SC asks Future Retail lenders to take a ‘realistic approach’

A bench headed by Chief Justice NV Ramana, while seeking a response from the banks within two days, urged them to take a “realistic approach” to the matter.

Asking Future Retail’s 27 lenders to take a ‘realistic approach’ while reconsidering their decision, the Supreme Court on Tuesday asked them to explain in two days why they should not be prevented from declaring Kishore Biyani to be in default. for default of payment. to pay their loans amounting to Rs 3,494.56 crore, the deadline for which expired on December 31. He also demanded a response from the banks, including 10 private banks and three foreign banks, for giving FRL more time to repay its loan.

A bench headed by Chief Justice NV Ramana, while seeking a response from the banks within two days, asked them to take a ‘realistic approach’ to the matter and consider the consequences of their action on the Future group. , in debt. He will hear the case next Friday.

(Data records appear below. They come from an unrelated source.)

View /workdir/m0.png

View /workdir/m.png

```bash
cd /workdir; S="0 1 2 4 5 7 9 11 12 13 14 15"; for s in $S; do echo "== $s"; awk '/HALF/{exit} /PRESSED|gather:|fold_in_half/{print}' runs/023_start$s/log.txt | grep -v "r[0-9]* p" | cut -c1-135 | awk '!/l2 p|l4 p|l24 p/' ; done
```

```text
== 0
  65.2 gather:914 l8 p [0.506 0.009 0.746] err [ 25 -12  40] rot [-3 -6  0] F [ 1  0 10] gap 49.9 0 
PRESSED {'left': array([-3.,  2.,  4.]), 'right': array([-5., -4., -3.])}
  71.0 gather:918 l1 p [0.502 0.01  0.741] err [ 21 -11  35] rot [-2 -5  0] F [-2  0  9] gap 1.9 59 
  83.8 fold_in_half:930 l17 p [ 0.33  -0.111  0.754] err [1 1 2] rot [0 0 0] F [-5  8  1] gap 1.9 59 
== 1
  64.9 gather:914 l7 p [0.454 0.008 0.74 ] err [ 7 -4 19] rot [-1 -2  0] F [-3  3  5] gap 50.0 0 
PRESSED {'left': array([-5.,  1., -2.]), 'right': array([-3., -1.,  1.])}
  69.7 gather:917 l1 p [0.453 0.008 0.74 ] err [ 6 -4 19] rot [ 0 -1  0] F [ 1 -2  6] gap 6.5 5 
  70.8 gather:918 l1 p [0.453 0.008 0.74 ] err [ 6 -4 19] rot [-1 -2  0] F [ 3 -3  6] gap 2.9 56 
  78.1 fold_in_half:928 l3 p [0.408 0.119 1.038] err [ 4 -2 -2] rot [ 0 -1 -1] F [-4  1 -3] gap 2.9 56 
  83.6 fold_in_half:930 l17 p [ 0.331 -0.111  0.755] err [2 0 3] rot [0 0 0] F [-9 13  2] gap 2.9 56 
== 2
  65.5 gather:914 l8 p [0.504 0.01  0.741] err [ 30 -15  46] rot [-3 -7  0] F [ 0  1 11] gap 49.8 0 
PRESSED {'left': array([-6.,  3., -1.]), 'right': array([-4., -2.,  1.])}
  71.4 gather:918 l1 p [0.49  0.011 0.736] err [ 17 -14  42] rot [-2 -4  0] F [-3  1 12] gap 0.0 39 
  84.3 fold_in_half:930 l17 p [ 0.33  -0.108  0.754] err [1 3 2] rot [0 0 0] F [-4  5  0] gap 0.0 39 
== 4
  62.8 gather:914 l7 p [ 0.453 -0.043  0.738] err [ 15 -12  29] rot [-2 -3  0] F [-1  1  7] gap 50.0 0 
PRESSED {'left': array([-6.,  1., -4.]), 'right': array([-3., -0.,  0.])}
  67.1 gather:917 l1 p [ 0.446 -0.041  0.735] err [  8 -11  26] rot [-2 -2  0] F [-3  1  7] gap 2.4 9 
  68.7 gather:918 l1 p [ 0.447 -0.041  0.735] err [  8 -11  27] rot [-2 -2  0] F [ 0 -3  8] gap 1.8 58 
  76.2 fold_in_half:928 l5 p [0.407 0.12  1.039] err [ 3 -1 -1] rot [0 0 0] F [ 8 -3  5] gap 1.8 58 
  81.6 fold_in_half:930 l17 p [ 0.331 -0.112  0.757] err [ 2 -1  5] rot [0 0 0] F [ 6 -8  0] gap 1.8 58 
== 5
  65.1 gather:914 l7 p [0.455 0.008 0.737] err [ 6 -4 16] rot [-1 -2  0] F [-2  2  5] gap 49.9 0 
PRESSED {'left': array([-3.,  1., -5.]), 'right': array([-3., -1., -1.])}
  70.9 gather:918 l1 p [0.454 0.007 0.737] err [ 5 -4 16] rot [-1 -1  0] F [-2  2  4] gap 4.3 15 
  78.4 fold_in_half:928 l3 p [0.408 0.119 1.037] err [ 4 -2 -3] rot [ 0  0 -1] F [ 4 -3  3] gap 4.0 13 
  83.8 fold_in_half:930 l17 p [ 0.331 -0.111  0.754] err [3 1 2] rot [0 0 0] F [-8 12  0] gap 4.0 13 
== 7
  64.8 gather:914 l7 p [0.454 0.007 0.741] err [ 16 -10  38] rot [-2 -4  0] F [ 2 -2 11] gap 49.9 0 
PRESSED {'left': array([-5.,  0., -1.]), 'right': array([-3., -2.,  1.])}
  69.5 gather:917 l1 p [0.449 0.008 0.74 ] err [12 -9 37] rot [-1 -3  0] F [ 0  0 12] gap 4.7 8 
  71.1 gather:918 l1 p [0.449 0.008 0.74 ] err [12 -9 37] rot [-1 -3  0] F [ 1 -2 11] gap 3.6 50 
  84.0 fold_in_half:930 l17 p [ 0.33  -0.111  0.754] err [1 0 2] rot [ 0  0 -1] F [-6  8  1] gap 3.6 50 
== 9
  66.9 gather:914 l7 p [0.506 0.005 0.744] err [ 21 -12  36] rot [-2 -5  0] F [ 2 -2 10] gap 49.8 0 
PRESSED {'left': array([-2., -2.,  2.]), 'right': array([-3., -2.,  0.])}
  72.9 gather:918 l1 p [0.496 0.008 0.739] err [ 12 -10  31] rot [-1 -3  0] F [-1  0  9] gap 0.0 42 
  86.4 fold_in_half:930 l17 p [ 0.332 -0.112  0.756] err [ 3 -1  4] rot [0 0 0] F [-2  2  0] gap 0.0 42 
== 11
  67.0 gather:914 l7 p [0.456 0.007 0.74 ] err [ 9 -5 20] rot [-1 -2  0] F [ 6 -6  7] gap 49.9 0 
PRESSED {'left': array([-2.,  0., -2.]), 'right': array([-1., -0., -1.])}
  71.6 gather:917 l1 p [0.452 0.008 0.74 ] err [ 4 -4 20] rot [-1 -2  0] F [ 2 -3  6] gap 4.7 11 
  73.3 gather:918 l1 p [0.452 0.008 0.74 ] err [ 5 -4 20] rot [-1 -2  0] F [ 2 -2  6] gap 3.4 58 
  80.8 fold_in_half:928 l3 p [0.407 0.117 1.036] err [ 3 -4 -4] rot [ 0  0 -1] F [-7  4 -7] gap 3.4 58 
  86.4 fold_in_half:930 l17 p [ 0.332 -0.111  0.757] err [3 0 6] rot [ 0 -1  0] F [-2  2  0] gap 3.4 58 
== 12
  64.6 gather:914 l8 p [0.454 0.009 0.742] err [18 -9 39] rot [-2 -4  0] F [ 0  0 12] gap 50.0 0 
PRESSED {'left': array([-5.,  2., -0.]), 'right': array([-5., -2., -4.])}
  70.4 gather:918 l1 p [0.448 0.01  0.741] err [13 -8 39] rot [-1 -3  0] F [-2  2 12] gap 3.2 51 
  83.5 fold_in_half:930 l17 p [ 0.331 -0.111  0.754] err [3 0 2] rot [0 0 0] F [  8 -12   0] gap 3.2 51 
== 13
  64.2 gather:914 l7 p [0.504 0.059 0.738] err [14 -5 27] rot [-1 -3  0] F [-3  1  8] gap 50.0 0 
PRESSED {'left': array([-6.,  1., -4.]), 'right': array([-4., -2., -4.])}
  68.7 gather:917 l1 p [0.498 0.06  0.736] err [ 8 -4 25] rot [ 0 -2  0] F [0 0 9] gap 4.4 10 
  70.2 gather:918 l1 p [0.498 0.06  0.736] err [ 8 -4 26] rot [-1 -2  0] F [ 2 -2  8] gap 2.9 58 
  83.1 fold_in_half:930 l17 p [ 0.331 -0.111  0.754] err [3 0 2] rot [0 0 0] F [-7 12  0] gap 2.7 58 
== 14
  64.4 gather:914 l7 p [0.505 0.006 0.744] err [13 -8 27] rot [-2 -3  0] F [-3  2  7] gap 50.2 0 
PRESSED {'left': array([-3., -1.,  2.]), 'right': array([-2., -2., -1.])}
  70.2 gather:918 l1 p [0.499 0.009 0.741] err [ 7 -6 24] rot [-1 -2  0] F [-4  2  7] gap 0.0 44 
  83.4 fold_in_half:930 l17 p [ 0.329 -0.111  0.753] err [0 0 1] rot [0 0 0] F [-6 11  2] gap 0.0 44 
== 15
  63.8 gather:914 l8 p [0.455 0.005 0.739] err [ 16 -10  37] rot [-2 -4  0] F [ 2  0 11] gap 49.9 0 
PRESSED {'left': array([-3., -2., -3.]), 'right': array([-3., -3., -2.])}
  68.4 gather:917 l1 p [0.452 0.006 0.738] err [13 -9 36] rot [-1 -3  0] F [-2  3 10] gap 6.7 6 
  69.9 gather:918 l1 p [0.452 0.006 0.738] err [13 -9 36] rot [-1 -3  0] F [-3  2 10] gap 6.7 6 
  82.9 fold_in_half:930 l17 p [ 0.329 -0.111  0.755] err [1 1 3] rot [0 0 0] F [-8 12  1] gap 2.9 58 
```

FRL last week asked the top court to protect itself from being declared in default, alleging that lenders sent it notices of default earlier this month when they were aware of the impact of the Covid 19 pandemic on its activities / stores and also of the sales freeze. of its small-format stores due to its ongoing litigation with Amazon.

The company fears that in addition to declaring its account as a non-performing asset (NPA), lenders would also publish its names and those of its board of directors as willful defaulters, thereby reducing its credit rating and consequently jeopardizing its ability to raise other funding. .

FRL had missed the due date for payment of Rs 3,494.56 crore to banks and lenders as it could not sell assets due to its ongoing litigation with Amazon, impacting its monetization plans.

Lead lawyer Harish Salve told CS that FRL, being barred from divesting any of its assets, had offered banks to take over its small-format stores and monetize them for loan repayment.

He said that once FRL’s accounts were allowed to be declared as NPAs, the retailer would go into insolvency, which would not only “kill the business” but nothing would survive to fight back. Additionally, Banks will also have to take huge haircuts if the IBC route is taken.

While asking for permission to go ahead with the procedural formalities regarding his Rs 24,713 crore deal with Reliance Retail, he gave a timeline to complete the process before seeking approval from the NCLT.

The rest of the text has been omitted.